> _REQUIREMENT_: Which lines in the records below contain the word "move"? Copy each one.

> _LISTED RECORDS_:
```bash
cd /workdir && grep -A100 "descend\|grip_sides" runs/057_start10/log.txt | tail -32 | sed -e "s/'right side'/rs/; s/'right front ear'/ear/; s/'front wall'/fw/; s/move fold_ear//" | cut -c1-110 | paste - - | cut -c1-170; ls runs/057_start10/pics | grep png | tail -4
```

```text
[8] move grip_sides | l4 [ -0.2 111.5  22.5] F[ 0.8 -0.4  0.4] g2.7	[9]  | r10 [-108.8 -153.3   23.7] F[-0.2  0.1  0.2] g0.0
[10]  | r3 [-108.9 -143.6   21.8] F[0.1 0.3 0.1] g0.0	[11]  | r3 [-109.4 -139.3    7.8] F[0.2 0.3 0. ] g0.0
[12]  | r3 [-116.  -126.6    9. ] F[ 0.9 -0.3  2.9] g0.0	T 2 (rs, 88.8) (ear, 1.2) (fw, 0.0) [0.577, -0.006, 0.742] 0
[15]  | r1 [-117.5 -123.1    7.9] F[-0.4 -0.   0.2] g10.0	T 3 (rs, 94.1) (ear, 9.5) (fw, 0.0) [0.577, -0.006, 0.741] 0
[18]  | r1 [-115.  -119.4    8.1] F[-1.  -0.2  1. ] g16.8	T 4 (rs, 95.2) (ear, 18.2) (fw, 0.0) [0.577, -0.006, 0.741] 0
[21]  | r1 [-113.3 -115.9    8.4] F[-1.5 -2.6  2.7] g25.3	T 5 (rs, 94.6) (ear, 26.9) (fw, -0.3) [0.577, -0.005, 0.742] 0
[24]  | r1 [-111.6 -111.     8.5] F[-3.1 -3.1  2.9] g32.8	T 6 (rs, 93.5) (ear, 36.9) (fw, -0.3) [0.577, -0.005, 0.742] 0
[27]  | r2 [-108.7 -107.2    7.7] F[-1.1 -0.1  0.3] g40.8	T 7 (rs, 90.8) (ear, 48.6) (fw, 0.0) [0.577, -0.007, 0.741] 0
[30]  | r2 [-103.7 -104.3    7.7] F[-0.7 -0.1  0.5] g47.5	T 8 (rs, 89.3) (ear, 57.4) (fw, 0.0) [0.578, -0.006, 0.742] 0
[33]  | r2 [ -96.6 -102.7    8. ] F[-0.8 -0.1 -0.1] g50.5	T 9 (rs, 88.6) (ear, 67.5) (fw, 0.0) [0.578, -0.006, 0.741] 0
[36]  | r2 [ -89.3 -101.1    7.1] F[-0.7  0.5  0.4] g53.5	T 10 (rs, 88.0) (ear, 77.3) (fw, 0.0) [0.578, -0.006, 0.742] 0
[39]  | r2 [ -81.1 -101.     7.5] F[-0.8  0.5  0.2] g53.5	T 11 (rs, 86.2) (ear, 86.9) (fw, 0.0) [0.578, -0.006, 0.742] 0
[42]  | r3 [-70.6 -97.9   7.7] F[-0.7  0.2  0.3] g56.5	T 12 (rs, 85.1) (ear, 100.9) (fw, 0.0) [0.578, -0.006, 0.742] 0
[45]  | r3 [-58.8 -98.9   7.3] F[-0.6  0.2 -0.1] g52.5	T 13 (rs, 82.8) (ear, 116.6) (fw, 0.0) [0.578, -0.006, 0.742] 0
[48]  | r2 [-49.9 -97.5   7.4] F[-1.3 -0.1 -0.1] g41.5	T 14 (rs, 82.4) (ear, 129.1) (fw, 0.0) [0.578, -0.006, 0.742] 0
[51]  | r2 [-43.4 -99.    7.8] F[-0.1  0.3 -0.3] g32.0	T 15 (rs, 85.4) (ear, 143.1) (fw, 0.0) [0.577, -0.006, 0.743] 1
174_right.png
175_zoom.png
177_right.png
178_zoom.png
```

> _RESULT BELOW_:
cd /workdir && grep -A100 "descend\|grip_sides" runs/057_start10/log.txt | tail -32 | sed -e "s/'right side'/rs/; s/'right front ear'/ear/; s/'front wall'/fw/; s/move fold_ear//" | cut -c1-110 | paste - - | cut -c1-170; ls runs/057_start10/pics | grep png | tail -4
[8] move grip_sides | l4 [ -0.2 111.5  22.5] F[ 0.8 -0.4  0.4] g2.7	[9]  | r10 [-108.8 -153.3   23.7] F[-0.2  0.1  0.2] g0.0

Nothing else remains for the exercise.